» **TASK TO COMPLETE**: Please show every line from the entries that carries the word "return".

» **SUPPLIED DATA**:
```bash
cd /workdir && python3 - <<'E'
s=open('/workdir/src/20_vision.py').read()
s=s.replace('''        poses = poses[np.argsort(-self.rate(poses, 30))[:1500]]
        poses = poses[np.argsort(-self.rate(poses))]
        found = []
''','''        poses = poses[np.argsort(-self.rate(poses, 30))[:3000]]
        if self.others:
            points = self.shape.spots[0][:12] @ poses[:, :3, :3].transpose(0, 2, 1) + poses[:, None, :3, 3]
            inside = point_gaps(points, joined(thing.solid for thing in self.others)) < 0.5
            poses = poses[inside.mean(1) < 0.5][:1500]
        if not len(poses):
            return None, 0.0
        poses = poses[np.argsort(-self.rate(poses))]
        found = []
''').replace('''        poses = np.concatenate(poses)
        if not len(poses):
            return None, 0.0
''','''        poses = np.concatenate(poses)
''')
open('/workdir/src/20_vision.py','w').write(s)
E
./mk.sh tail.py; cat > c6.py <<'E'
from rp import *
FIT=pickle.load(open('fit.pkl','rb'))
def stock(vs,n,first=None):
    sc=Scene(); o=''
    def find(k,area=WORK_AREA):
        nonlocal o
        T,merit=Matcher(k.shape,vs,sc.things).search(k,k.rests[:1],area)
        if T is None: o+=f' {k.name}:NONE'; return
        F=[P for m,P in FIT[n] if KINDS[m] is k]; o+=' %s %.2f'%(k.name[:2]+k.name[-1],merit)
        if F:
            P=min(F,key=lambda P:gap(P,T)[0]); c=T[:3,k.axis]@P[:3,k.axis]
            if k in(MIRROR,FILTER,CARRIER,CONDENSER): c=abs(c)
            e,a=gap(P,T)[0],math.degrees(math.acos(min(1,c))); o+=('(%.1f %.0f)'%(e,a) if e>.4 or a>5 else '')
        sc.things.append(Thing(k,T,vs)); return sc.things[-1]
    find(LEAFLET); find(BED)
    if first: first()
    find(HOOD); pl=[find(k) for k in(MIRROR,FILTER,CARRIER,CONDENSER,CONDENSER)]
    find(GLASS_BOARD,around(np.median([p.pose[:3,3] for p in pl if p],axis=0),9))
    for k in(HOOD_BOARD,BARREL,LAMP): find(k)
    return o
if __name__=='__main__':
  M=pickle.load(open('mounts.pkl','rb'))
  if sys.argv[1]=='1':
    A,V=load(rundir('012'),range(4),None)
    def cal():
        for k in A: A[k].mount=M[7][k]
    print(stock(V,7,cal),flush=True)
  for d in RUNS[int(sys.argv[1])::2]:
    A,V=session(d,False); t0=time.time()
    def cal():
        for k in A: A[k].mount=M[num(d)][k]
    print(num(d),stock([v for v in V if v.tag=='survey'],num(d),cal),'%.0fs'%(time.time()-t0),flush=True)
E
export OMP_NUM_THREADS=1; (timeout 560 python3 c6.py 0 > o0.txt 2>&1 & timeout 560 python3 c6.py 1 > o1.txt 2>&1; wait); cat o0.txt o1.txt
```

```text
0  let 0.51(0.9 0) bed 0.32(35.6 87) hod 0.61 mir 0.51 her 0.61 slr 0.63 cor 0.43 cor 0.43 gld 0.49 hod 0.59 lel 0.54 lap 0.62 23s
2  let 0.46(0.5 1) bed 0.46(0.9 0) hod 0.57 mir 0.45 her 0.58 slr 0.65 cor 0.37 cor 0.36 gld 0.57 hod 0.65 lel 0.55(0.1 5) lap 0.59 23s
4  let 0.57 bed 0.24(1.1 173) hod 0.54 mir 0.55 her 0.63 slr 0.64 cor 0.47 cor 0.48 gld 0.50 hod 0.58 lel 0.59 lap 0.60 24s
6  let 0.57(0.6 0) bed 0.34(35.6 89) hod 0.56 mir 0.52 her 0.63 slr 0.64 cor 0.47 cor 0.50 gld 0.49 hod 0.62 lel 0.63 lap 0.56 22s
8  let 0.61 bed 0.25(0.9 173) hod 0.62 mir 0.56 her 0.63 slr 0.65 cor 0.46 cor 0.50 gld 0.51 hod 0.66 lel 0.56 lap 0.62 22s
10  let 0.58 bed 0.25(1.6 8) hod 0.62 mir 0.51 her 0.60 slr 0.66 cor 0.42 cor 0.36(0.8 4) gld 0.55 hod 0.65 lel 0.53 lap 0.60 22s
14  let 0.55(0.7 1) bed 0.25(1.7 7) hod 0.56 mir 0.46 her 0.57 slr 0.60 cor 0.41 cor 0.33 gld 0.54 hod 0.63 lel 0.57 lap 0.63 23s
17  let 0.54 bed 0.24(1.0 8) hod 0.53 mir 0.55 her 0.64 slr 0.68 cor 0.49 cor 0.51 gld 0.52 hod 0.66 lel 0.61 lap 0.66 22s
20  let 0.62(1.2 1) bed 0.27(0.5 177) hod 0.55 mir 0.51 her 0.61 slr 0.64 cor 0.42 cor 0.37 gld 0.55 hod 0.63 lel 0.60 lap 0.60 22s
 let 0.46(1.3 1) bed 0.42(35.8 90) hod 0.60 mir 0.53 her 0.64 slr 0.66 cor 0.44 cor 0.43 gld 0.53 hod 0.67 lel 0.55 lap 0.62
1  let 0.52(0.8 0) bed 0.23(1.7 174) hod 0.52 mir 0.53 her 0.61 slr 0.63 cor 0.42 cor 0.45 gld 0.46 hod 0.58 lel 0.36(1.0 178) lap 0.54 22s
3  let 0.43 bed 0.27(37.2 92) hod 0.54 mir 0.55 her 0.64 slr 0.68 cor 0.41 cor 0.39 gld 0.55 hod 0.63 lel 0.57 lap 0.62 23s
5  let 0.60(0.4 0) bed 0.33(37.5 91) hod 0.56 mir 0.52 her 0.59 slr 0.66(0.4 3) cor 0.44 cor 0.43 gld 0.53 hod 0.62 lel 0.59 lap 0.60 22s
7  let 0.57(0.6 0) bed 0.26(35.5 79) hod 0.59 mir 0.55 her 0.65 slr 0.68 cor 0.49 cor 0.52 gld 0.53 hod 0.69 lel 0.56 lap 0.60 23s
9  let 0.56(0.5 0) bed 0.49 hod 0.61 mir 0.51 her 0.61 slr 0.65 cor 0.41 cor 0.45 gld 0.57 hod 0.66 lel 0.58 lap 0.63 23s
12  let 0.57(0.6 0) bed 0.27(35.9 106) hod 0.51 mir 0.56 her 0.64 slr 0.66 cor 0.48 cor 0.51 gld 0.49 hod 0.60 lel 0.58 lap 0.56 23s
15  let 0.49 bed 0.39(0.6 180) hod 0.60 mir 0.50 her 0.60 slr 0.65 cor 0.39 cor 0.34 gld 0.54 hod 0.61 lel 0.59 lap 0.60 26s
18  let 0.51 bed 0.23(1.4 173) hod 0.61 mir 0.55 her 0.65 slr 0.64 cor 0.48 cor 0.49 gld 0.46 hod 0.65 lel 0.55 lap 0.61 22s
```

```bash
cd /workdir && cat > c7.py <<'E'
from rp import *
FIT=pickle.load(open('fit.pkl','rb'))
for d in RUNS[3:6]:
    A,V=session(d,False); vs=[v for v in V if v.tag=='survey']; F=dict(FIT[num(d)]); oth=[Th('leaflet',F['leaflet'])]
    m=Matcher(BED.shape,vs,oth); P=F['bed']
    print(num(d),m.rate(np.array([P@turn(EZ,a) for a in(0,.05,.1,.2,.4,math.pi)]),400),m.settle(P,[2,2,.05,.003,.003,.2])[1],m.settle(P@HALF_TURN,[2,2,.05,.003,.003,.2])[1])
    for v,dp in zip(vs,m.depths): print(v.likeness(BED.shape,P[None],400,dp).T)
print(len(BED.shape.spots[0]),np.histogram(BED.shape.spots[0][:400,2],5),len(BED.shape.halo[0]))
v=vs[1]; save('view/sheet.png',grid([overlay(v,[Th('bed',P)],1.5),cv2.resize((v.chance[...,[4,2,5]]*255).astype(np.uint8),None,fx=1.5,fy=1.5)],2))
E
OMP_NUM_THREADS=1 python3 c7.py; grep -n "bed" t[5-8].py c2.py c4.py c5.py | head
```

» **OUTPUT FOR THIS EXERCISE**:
            return None, 0.0
            return None, 0.0
        if T is None: o+=f' {k.name}:NONE'; return
        sc.things.append(Thing(k,T,vs)); return sc.things[-1]
    return o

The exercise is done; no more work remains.